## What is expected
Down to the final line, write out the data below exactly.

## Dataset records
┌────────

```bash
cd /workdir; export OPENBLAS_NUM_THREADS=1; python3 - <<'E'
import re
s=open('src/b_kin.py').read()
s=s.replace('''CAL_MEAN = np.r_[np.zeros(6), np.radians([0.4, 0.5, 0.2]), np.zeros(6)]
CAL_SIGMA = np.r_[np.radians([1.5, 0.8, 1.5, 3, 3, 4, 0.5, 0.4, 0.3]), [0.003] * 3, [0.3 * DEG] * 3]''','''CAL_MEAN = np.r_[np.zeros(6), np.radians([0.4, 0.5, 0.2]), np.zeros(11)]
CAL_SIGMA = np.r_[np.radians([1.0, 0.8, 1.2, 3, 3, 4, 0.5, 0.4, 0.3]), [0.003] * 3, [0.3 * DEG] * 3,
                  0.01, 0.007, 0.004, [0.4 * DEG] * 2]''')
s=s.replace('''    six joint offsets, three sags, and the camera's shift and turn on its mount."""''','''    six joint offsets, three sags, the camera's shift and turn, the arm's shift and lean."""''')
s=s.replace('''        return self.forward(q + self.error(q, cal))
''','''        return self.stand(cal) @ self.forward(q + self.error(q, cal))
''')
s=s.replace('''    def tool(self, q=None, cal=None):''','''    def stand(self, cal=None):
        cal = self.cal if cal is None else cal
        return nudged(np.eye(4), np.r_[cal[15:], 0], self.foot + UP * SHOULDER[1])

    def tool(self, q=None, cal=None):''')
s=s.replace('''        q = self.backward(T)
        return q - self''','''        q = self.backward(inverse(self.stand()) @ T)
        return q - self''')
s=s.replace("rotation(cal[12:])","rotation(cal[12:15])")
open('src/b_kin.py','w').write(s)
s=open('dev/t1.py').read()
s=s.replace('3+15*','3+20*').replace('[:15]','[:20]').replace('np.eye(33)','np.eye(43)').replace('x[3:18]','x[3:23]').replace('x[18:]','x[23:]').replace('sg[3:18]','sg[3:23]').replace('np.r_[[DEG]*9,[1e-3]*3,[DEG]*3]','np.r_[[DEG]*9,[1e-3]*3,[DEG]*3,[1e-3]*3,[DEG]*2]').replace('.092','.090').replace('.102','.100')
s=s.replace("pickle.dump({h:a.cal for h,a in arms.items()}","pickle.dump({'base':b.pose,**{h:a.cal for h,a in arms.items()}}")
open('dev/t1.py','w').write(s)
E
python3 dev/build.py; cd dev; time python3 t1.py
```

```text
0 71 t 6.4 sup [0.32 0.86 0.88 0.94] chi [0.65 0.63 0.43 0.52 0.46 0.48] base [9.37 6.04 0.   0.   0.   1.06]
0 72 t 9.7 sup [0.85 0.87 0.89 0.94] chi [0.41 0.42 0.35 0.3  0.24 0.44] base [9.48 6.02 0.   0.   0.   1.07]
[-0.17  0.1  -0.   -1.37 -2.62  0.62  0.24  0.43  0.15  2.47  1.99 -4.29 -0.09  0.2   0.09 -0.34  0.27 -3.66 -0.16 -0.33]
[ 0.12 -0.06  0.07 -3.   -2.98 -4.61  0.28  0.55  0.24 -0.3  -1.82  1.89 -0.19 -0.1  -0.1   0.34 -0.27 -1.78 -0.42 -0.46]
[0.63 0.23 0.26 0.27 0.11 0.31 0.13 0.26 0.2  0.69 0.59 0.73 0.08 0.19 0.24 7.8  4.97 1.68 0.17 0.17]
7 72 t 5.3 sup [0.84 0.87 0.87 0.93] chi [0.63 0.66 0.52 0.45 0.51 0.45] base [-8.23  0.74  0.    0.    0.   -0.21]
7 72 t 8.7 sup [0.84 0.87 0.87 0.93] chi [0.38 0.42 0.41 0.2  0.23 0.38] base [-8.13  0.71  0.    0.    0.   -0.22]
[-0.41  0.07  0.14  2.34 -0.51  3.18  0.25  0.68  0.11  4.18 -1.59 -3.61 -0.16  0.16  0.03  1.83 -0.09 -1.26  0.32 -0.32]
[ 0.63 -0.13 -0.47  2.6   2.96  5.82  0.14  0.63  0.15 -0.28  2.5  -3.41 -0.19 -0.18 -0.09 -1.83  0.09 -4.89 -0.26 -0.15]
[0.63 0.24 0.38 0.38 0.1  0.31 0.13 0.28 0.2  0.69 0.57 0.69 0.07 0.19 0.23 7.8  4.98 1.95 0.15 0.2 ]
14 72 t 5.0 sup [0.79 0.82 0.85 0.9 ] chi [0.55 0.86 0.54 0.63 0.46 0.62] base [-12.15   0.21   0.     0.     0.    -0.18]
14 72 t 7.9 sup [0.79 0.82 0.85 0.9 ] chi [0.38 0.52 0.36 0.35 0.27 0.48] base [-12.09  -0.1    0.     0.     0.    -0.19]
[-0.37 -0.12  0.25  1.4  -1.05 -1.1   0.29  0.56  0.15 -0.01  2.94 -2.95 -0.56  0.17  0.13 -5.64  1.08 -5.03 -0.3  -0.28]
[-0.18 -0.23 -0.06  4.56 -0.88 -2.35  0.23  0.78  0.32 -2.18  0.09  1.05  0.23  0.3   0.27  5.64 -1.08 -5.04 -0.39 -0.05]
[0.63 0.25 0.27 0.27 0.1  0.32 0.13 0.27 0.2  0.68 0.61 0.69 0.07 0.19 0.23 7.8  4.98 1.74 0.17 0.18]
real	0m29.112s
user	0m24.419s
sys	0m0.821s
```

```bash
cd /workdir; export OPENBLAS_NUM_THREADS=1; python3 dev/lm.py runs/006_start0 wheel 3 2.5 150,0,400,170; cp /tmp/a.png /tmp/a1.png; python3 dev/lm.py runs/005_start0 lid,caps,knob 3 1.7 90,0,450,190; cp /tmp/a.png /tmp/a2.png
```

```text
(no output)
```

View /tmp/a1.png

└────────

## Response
```bash
cd /workdir; export OPENBLAS_NUM_THREADS=1; python3 - <<'E'
import re
s=open('src/b_kin.py').read()
s=s.replace('''CAL_MEAN = np.r_[np.zeros(6), np.radians([0.4, 0.5, 0.2]), np.zeros(6)]
CAL_SIGMA = np.r_[np.radians([1.5, 0.8, 1.5, 3, 3, 4, 0.5, 0.4, 0.3]), [0.003] * 3, [0.3 * DEG] * 3]''','''CAL_MEAN = np.r_[np.zeros(6), np.radians([0.4, 0.5, 0.2]), np.zeros(11)]
CAL_SIGMA = np.r_[np.radians([1.0, 0.8, 1.2, 3, 3, 4, 0.5, 0.4, 0.3]), [0.003] * 3, [0.3 * DEG] * 3,
                  0.01, 0.007, 0.004, [0.4 * DEG] * 2]''')
s=s.replace('''    six joint offsets, three sags, and the camera's shift and turn on its mount."""''','''    six joint offsets, three sags, the camera's shift and turn, the arm's shift and lean."""''')
s=s.replace('''        return self.forward(q + self.error(q, cal))
''','''        return self.stand(cal) @ self.forward(q + self.error(q, cal))
''')
s=s.replace('''    def tool(self, q=None, cal=None):''','''    def stand(self, cal=None):
        cal = self.cal if cal is None else cal
        return nudged(np.eye(4), np.r_[cal[15:], 0], self.foot + UP * SHOULDER[1])

    def tool(self, q=None, cal=None):''')
s=s.replace('''        q = self.backward(T)
        return q - self''','''        q = self.backward(inverse(self.stand()) @ T)
        return q - self''')
s=s.replace("rotation(cal[12:])","rotation(cal[12:15])")
open('src/b_kin.py','w').write(s)
s=open('dev/t1.py').read()
s=s.replace('3+15*','3+20*').replace('[:15]','[:20]').replace('np.eye(33)','np.eye(43)').replace('x[3:18]','x[3:23]').replace('x[18:]','x[23:]').replace('sg[3:18]','sg[3:23]').replace('np.r_[[DEG]*9,[1e-3]*3,[DEG]*3]','np.r_[[DEG]*9,[1e-3]*3,[DEG]*3,[1e-3]*3,[DEG]*2]').replace('.092','.090').replace('.102','.100')
s=s.replace("pickle.dump({h:a.cal for h,a in arms.items()}","pickle.dump({'base':b.pose,**{h:a.cal for h,a in arms.items()}}")
open('dev/t1.py','w').write(s)
E
python3 dev/build.py; cd dev; time python3 t1.py
```

```text
0 71 t 6.4 sup [0.32 0.86 0.88 0.94] chi [0.65 0.63 0.43 0.52 0.46 0.48] base [9.37 6.04 0.   0.   0.   1.06]
0 72 t 9.7 sup [0.85 0.87 0.89 0.94] chi [0.41 0.42 0.35 0.3  0.24 0.44] base [9.48 6.02 0.   0.   0.   1.07]
[-0.17  0.1  -0.   -1.37 -2.62  0.62  0.24  0.43  0.15  2.47  1.99 -4.29 -0.09  0.2   0.09 -0.34  0.27 -3.66 -0.16 -0.33]
[ 0.12 -0.06  0.07 -3.   -2.98 -4.61  0.28  0.55  0.24 -0.3  -1.82  1.89 -0.19 -0.1  -0.1   0.34 -0.27 -1.78 -0.42 -0.46]
[0.63 0.23 0.26 0.27 0.11 0.31 0.13 0.26 0.2  0.69 0.59 0.73 0.08 0.19 0.24 7.8  4.97 1.68 0.17 0.17]
7 72 t 5.3 sup [0.84 0.87 0.87 0.93] chi [0.63 0.66 0.52 0.45 0.51 0.45] base [-8.23  0.74  0.    0.    0.   -0.21]
7 72 t 8.7 sup [0.84 0.87 0.87 0.93] chi [0.38 0.42 0.41 0.2  0.23 0.38] base [-8.13  0.71  0.    0.    0.   -0.22]
[-0.41  0.07  0.14  2.34 -0.51  3.18  0.25  0.68  0.11  4.18 -1.59 -3.61 -0.16  0.16  0.03  1.83 -0.09 -1.26  0.32 -0.32]
[ 0.63 -0.13 -0.47  2.6   2.96  5.82  0.14  0.63  0.15 -0.28  2.5  -3.41 -0.19 -0.18 -0.09 -1.83  0.09 -4.89 -0.26 -0.15]
[0.63 0.24 0.38 0.38 0.1  0.31 0.13 0.28 0.2  0.69 0.57 0.69 0.07 0.19 0.23 7.8  4.98 1.95 0.15 0.2 ]
14 72 t 5.0 sup [0.79 0.82 0.85 0.9 ] chi [0.55 0.86 0.54 0.63 0.46 0.62] base [-12.15   0.21   0.     0.     0.    -0.18]
14 72 t 7.9 sup [0.79 0.82 0.85 0.9 ] chi [0.38 0.52 0.36 0.35 0.27 0.48] base [-12.09  -0.1    0.     0.     0.    -0.19]
[-0.37 -0.12  0.25  1.4  -1.05 -1.1   0.29  0.56  0.15 -0.01  2.94 -2.95 -0.56  0.17  0.13 -5.64  1.08 -5.03 -0.3  -0.28]
[-0.18 -0.23 -0.06  4.56 -0.88 -2.35  0.23  0.78  0.32 -2.18  0.09  1.05  0.23  0.3   0.27  5.64 -1.08 -5.04 -0.39 -0.05]
[0.63 0.25 0.27 0.27 0.1  0.32 0.13 0.27 0.2  0.68 0.61 0.69 0.07 0.19 0.23 7.8  4.98 1.74 0.17 0.18]
real	0m29.112s
user	0m24.419s
sys	0m0.821s
```

```bash
cd /workdir; export OPENBLAS_NUM_THREADS=1; python3 dev/lm.py runs/006_start0 wheel 3 2.5 150,0,400,170; cp /tmp/a.png /tmp/a1.png; python3 dev/lm.py runs/005_start0 lid,caps,knob 3 1.7 90,0,450,190; cp /tmp/a.png /tmp/a2.png
```

```text
(no output)
```

View /tmp/a1.png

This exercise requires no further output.